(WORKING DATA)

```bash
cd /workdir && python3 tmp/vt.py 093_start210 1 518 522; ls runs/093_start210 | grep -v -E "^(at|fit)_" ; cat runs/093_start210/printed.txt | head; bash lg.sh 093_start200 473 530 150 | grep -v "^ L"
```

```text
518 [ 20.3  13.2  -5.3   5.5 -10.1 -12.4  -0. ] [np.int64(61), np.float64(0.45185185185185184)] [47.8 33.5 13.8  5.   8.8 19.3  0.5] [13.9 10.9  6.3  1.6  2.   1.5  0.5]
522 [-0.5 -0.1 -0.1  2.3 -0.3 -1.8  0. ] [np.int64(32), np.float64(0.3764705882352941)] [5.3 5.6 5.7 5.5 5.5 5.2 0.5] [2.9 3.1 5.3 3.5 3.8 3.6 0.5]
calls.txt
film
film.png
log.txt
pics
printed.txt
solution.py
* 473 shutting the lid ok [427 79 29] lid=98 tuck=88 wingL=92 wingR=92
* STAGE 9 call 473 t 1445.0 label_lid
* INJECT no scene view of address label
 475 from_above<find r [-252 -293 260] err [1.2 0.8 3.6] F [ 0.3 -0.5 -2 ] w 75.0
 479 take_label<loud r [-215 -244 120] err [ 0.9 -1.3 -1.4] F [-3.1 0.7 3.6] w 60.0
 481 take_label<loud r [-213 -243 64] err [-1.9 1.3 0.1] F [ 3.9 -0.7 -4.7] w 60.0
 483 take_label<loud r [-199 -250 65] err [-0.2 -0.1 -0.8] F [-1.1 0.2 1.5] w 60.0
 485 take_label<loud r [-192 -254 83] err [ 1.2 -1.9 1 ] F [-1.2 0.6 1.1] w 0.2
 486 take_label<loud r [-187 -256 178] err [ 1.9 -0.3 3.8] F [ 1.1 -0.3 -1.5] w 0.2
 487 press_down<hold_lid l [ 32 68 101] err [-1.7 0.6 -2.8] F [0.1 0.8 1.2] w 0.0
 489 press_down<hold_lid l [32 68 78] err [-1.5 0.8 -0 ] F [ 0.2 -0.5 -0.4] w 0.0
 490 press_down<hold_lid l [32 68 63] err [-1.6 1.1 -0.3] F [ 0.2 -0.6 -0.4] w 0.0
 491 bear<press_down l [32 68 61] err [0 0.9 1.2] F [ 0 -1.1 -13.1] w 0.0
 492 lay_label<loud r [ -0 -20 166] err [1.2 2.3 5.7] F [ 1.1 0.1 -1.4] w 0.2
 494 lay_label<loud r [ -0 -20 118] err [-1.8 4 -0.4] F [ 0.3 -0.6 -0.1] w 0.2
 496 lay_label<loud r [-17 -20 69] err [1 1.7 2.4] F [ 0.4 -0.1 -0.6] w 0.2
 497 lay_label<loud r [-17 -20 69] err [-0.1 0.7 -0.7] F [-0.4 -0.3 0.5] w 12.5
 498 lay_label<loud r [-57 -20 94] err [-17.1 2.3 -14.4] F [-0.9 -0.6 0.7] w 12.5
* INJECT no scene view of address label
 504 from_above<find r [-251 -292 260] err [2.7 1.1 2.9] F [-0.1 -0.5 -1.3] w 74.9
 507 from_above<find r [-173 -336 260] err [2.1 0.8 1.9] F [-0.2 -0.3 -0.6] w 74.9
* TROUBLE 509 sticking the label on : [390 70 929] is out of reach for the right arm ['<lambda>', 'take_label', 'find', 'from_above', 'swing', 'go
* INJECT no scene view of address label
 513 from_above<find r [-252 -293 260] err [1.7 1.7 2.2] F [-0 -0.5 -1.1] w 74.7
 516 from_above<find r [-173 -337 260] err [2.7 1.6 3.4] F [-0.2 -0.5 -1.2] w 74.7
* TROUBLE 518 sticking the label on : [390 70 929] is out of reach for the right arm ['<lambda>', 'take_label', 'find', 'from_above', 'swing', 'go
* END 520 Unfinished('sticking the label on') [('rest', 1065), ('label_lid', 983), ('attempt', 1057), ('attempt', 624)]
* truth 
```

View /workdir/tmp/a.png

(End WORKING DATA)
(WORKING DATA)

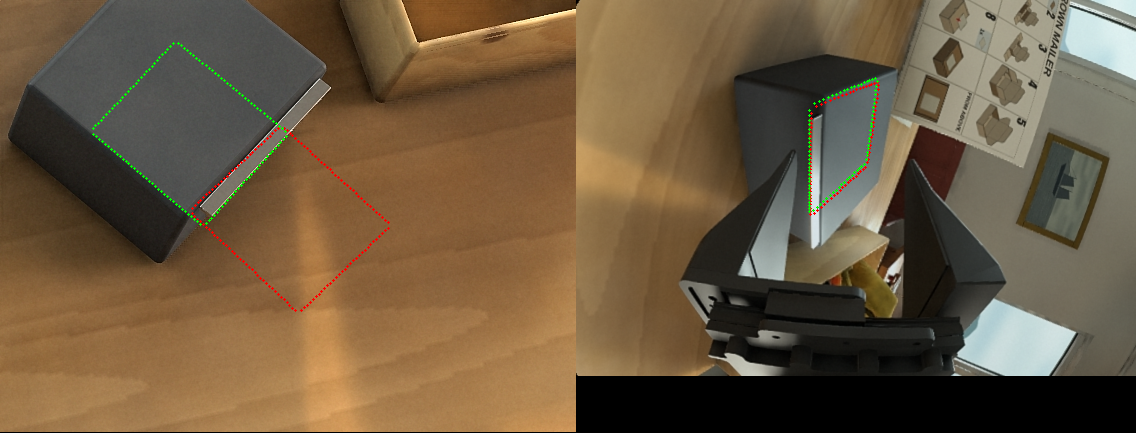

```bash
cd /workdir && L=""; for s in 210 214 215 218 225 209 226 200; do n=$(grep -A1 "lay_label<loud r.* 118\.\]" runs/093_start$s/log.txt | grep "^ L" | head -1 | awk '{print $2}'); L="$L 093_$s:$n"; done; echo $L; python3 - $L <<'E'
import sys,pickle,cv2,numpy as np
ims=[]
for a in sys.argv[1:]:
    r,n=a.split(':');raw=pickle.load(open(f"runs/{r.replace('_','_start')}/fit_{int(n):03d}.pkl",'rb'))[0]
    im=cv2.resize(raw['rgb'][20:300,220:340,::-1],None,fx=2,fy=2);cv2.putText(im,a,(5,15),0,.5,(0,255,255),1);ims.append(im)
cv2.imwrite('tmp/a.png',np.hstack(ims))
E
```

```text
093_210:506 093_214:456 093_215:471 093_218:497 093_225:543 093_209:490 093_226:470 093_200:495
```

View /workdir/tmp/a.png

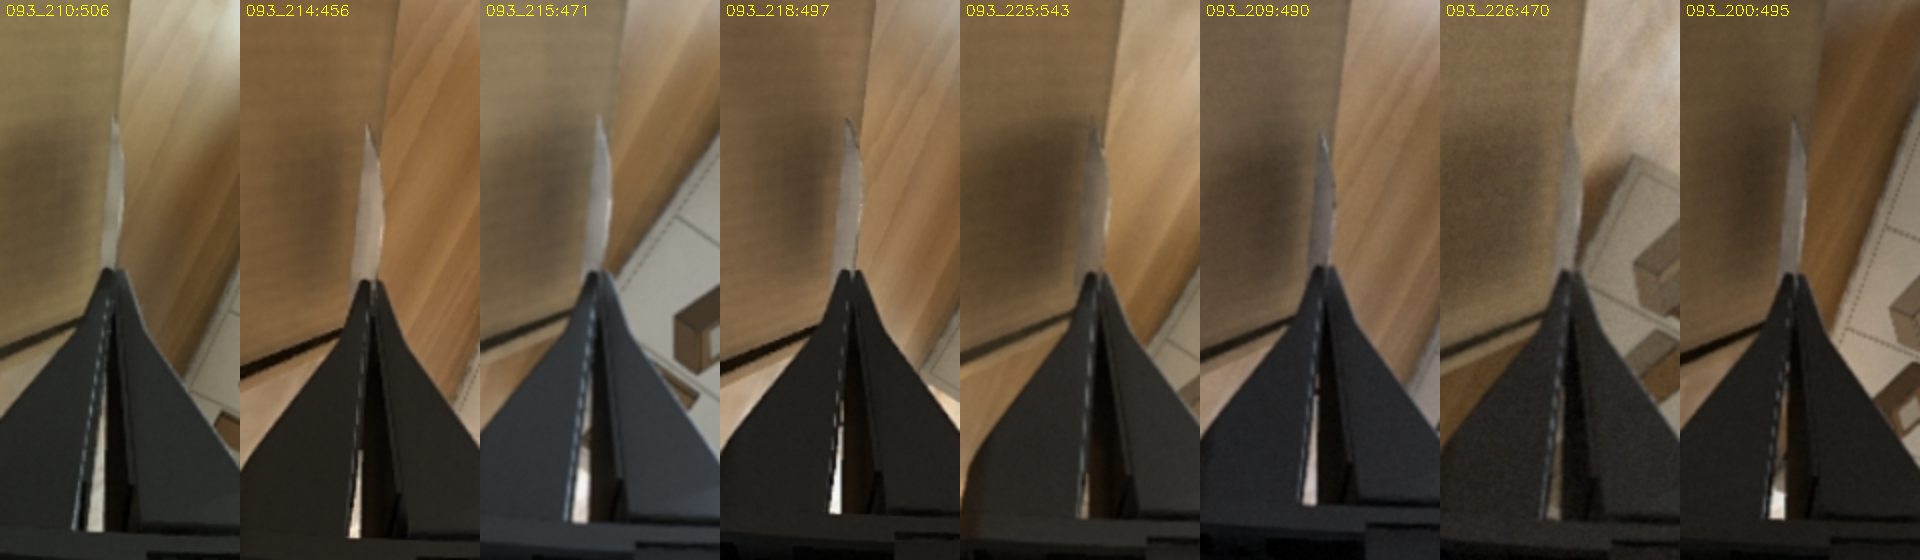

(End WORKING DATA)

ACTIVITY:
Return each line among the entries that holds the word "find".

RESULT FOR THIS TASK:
 475 from_above<find r [-252 -293 260] err [1.2 0.8 3.6] F [ 0.3 -0.5 -2 ] w 75.0
 504 from_above<find r [-251 -292 260] err [2.7 1.1 2.9] F [-0.1 -0.5 -1.3] w 74.9
 507 from_above<find r [-173 -336 260] err [2.1 0.8 1.9] F [-0.2 -0.3 -0.6] w 74.9
* TROUBLE 509 sticking the label on : [390 70 929] is out of reach for the right arm ['<lambda>', 'take_label', 'find', 'from_above', 'swing', 'go
 513 from_above<find r [-252 -293 260] err [1.7 1.7 2.2] F [-0 -0.5 -1.1] w 74.7
 516 from_above<find r [-173 -337 260] err [2.7 1.6 3.4] F [-0.2 -0.5 -1.2] w 74.7
* TROUBLE 518 sticking the label on : [390 70 929] is out of reach for the right arm ['<lambda>', 'take_label', 'find', 'from_above', 'swing', 'go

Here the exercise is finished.